Making Cricket Traps with Corn Syrup
Another sticky trap involves using corn syrup and water to make a sticky substance for trapping crickets.
Warm water and syrup on the stove until it boils and thickens. Cut the cardboard into squares before spreading the syrup onto the surface and placing the cardboard in your basement or crawl space.
Are Crickets Dangerous?
It’s no secret that crickets can be annoying. Their mating chirp is piercing, which is mainly why these insects are pests. Despite this, do crickets pose any real threat to our daily life if they find their way inside?

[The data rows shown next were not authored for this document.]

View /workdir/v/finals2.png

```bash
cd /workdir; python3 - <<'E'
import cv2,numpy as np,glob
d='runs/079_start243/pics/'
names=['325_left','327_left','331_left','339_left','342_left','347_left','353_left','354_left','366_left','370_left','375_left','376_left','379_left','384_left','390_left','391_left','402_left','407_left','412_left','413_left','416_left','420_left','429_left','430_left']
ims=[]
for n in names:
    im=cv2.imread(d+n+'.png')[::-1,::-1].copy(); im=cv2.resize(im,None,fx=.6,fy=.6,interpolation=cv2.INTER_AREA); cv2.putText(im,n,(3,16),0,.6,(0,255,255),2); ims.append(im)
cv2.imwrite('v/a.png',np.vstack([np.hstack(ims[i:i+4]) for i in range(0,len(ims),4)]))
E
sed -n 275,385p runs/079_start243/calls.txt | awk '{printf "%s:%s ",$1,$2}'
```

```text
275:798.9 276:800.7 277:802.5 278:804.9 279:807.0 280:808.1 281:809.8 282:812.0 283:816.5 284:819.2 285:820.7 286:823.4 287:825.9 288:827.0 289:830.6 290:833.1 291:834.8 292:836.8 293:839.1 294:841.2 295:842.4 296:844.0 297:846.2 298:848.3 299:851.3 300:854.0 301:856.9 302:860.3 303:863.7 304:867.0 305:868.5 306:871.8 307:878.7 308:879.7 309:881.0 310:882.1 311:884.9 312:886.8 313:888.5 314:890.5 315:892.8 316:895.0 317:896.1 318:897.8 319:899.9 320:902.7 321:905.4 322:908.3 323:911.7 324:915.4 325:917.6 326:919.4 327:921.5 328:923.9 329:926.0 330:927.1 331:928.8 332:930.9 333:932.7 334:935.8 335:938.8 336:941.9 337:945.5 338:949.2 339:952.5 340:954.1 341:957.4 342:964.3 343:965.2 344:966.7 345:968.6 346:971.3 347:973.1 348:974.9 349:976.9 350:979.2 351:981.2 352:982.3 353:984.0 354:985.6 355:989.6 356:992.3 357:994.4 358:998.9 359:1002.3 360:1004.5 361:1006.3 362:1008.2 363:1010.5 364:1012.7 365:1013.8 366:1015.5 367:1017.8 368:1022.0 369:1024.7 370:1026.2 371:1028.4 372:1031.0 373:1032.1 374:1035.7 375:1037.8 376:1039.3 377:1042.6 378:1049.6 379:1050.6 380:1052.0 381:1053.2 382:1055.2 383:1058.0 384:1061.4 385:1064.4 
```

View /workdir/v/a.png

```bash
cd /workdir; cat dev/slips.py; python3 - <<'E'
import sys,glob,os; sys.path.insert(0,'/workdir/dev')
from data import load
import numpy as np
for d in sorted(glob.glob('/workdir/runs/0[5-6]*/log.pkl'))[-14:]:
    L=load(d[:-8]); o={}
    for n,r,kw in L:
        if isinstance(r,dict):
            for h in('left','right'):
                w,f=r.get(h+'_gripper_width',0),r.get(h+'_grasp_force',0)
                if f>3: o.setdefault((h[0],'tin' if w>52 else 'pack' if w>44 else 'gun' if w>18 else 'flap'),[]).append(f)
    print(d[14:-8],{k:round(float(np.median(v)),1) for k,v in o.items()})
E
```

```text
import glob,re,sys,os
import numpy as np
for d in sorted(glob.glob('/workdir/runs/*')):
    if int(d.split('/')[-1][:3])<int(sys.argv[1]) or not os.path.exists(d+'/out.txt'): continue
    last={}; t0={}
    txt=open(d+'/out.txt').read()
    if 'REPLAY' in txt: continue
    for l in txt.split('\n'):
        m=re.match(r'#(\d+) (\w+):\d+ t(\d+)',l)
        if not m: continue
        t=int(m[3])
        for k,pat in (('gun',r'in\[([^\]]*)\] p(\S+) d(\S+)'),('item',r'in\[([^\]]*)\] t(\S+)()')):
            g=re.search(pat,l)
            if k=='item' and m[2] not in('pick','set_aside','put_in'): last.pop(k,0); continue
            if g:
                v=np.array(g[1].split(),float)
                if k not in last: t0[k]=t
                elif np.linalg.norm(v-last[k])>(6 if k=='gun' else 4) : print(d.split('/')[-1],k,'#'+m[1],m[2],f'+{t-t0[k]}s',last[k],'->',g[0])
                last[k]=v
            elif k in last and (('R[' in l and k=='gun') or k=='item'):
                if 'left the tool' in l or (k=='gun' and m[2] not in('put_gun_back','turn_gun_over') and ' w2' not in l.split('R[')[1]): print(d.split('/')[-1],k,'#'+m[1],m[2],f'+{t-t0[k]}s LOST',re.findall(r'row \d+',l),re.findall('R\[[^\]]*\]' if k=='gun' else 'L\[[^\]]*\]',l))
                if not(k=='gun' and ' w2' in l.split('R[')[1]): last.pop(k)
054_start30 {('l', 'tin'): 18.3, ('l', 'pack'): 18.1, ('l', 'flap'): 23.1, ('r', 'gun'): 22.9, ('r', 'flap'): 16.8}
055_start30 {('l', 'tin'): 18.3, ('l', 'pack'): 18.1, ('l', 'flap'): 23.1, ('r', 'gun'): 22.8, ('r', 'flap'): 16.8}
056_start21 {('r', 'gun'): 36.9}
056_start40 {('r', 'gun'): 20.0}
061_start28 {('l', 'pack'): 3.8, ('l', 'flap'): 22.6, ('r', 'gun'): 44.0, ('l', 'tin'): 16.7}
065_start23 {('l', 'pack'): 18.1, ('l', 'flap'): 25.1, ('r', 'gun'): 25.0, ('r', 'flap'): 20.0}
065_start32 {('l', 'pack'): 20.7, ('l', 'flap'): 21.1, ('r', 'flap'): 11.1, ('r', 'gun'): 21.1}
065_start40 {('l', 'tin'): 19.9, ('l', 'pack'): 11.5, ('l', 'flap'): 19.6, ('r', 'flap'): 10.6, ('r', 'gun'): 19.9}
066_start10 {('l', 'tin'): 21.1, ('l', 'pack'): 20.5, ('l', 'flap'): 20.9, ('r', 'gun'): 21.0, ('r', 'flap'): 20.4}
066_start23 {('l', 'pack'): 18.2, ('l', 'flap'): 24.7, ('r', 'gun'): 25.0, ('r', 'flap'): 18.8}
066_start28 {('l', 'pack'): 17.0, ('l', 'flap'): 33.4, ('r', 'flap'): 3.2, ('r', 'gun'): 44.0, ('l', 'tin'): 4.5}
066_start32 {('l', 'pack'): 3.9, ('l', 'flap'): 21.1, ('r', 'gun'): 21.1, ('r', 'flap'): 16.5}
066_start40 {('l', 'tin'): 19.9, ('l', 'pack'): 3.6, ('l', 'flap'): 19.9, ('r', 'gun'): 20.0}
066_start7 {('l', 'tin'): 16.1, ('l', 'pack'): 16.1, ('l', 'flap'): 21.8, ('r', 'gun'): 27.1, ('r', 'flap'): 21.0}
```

Although crickets have teeth, they are not harmful to humans. Crickets usually flee when encountering a human due to fear that humans are a predator. While they may not be dangerous, crickets that invade your home pose a different type of threat.
Field and house crickets living inside your house seek animal protein to eat. Cotton, wool, silk, and fur are ideal targets for crickets. If unchecked, crickets might chew on portions of fabrics left in your home’s basement or crawl space. Crickets prefer cloth soiled with food or perspiration.
If the constant chirp of crickets is an ongoing problem, hiring a professional is one option for cricket control. If your pest issues are minor, try our recommendations to eliminate suitable areas for crickets. With regular lawn care and being mindful of any clutter, reduce the number of crickets hanging around.